Whilst Lemon Curd is quite possibly my favourite topping for a slice of thick toasted white bread it is also a highly versatile preserve with multiple possible applications in the kitchen (though I will not be eating duck with a lemon curd marinade again). What you might not know is that lemons belong in the Rutaceae family (along with oranges, grapefruits and limes among others) and that they probably reached Europe around the same time that the Roman Empire was flourishing. Citrus fruits have a pretty cool history being at the cutting edge of human exploration, colonisation and conflict from being brought back from Alexander the Great’s invasion of India to their arrival with conquistadors in Florida.

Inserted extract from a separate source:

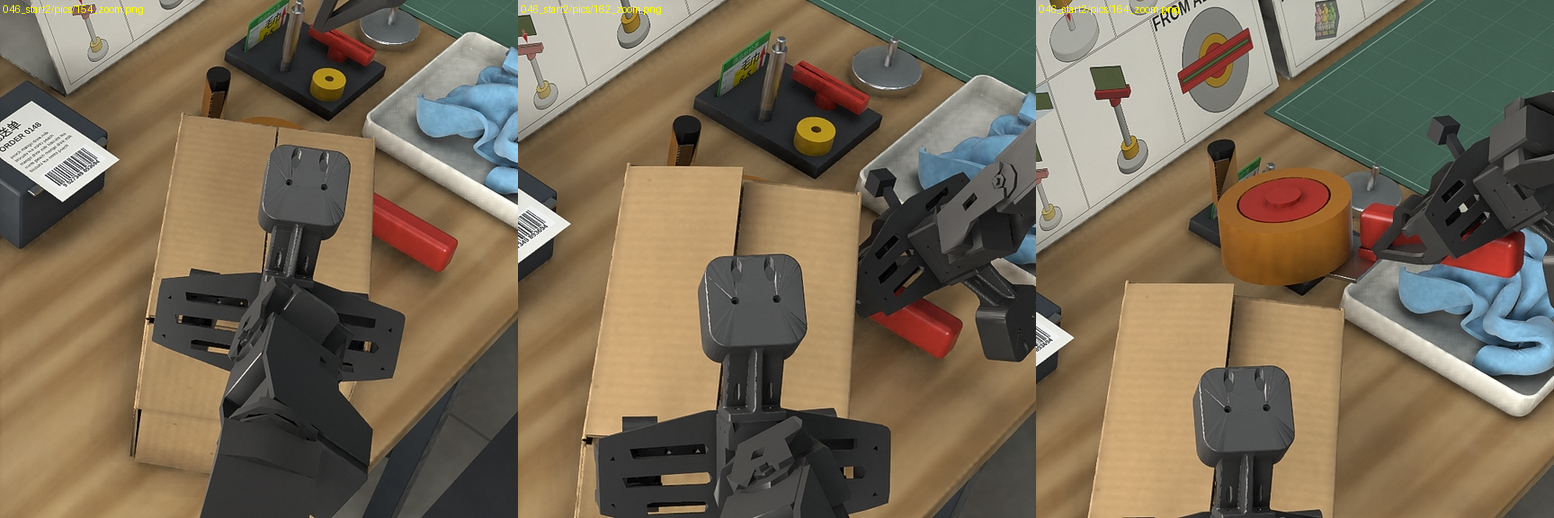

There are around 140 countries producing citrus fruits but Brazil, The United States and China by far produce the most. Production of citrus is constantly growing but currently sits around the 110 million ton mark and covers 18.7 million acres. In terms of lemons and limes this figure is about 13.7 million tons (and no I will not be squeezing out any smiles there). In terms of the production per acre is usually around the 5.3-6.7 tons per acre mark. Most stunningly is the fact that about 90% of all the citrus fruits produced globally are actually consumed domestically (in the country of production). Whilst it’s not the biggest producer of citrus fruits the Mediterranean region is certainly the biggest exporter of citrus in its fruit (rather than juice) form. In terms of imports the UK, the Netherlands, France and Germany are the biggest importers. This shouldn’t be too surprising as these countries suffer from bitter winters in which citrus plants struggle to survive and produce good yields.
Lemons are pretty great. They are hugely important in boosting the human resistance to a range of health problems thanks to their high vitamin and reasonable fibre content. The citric acid in lemons may help prevent the formation of kidney stones. Citric acid and vitamin C both help the body absorb iron which can help to prevent anaemia in people with low amounts of Iron in their blood. Their high vitamin C levels whilst beneficial when you have a cold also help to reduce the risk of cardiovascular disease which is also helped by the plant compounds hesperidin and diosmin found in lemons.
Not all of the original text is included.